C'était loin d'être aussi pratique que la version moderne et populaire, mais ça avait l'avantage de ne pas avoir de contre-sort spécifique que quelqu'un de lucide s'ennuierait à intégrer une défense automatique.
Après ça, c'était juste une histoire d'éviter que quelqu'un lui rentre dedans, et ça aussi c'était facile à prévenir avec un faible charme 'repousse-sorcier' pour convaincre tout le monde de lui donner un peu d'espace mais sans être trop puissant pour être détecté.

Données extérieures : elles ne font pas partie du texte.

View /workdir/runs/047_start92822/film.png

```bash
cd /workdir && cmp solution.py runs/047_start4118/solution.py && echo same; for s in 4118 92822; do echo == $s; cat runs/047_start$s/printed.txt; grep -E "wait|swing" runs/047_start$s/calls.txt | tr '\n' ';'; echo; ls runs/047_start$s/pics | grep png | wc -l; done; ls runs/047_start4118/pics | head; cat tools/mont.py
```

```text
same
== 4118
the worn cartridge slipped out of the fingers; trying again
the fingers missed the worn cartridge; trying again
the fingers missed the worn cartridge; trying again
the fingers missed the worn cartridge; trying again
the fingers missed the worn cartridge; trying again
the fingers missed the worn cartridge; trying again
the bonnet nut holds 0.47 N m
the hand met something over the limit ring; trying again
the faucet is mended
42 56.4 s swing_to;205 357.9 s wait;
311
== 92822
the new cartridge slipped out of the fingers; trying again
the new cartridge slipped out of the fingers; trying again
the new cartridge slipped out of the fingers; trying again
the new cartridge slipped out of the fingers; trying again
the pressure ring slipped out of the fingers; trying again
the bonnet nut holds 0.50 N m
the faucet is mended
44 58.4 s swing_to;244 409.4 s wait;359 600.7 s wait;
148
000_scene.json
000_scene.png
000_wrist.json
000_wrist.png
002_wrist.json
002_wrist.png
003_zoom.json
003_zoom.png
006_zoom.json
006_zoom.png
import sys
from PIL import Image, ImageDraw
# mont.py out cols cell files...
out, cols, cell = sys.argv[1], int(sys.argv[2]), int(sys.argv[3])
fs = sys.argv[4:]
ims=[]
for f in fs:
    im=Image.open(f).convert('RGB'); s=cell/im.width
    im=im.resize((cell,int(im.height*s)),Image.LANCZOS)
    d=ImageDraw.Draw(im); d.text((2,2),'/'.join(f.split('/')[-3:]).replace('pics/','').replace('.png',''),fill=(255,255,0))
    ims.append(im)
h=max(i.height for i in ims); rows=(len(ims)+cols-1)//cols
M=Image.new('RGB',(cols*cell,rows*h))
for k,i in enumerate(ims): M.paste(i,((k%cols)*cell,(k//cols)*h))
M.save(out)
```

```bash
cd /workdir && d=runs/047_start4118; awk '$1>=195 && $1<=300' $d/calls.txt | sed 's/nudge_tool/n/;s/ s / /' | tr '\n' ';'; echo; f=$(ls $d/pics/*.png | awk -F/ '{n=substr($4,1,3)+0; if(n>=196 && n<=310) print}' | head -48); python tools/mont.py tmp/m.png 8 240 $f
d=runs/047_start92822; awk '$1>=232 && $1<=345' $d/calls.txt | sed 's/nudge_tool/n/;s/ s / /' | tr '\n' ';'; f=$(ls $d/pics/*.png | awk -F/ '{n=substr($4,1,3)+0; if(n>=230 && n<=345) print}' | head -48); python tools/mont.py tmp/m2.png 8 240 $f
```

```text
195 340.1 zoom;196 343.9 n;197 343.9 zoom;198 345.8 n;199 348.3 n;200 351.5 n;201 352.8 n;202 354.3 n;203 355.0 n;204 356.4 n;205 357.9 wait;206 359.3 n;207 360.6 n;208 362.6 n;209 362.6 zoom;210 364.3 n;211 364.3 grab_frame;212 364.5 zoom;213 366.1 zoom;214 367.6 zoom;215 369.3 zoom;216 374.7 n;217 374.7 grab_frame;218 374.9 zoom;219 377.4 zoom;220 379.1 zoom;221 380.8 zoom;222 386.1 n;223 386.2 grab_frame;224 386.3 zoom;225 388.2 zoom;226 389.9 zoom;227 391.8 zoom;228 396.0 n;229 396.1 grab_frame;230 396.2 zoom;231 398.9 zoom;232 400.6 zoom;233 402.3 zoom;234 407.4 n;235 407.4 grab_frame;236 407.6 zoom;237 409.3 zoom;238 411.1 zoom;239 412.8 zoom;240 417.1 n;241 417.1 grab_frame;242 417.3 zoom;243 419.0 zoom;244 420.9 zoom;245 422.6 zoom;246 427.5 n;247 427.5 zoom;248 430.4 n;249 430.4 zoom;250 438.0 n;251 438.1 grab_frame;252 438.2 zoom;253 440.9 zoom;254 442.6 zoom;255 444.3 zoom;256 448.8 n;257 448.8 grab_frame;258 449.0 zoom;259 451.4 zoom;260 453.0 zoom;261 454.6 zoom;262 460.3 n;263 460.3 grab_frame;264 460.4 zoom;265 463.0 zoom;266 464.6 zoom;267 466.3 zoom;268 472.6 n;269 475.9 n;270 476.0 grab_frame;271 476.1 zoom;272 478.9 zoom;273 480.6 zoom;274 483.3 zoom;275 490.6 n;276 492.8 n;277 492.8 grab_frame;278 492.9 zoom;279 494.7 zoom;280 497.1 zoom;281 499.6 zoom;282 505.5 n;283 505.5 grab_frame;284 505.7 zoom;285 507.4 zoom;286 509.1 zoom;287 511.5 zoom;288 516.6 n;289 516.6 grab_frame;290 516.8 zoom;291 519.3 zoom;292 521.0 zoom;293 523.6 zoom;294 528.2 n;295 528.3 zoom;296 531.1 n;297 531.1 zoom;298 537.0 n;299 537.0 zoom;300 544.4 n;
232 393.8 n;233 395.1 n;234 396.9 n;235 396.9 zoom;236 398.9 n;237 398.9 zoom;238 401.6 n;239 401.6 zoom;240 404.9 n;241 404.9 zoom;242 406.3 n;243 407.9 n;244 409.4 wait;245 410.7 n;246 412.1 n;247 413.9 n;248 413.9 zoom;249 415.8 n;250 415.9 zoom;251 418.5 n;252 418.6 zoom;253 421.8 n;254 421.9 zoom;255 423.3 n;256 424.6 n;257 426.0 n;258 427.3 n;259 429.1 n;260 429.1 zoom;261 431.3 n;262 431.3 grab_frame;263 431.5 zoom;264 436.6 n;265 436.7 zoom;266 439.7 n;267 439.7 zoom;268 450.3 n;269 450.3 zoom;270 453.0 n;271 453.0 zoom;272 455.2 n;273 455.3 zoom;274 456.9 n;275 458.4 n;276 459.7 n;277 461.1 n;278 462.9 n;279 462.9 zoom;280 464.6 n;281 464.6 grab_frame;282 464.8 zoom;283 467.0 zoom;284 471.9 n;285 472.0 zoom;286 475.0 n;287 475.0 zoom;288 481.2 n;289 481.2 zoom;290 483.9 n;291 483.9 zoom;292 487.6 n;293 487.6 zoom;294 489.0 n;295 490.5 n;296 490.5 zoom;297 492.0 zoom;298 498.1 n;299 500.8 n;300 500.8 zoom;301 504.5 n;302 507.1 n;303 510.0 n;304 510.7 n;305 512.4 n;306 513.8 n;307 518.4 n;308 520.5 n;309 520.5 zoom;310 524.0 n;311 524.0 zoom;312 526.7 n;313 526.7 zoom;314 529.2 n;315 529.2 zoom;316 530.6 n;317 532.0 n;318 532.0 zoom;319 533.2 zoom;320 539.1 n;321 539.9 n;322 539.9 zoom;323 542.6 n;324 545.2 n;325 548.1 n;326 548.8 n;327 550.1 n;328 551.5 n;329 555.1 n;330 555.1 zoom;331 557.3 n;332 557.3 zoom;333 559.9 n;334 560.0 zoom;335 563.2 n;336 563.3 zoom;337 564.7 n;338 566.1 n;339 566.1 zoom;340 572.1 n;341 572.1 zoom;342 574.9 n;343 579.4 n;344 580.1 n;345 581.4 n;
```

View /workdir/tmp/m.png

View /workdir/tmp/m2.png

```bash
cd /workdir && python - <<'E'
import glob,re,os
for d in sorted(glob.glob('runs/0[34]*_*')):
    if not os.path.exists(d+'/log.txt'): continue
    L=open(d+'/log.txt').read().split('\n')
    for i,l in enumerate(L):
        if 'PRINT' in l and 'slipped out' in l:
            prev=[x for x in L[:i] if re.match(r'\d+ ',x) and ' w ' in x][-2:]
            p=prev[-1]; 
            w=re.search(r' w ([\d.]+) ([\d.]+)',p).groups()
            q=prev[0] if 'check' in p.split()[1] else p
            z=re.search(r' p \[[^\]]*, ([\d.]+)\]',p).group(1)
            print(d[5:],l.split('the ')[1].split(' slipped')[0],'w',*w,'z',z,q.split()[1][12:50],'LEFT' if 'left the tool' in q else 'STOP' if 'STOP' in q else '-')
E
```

Ce qui laissait Harry tout à sa tache de trouver son chemin jusqu'au coffre des Lestrange. Une tache qui aurait été incroyablement difficile, si Harry ne savait pas qu'ils avaient un horcruxe dans leur coffre.
Bien que traquer un horcruxe sur une longue distance, ou un qui appartenait à un individu spécifique n'était pas quelque chose de possible sans un horcruxe actif pour servir de diapason aux sorts de traçage, il y avait des limites aux trucs qu'on pouvait cacher sans une protection très spécifique pour camoufler les ondes magiques l'entourant.
Harry ne pouvait pas détecter les horcruxes avec précision sur de grandes distances, au point qu'il pouvait se balader sans but jusqu'à ce qu'il tombe sur une protection avec le signe distinctif d'un horcruxe qui appuyait dessus depuis suffisamment longtemps.
Un coffre pouvait éventuellement être une cachette idéale, mais seulement pour un an et des poussières, après ça les horcruxes et autres saletés du genre avaient tendances à laisser des traces dans la magie qui les entourait. Non pas que beaucoup de gens ait déjà vu ça arriver, encore moins ce qui le causait ou que faire à ce sujet.
Il lui fallut presque une journée, naviguant dans les tunnels, avant qu'il n'arrive devant le coffre en question, mais c'était bien mieux que d'essayer de forcer un goblin à l'amener ici. Et briser les protections du coffre était-...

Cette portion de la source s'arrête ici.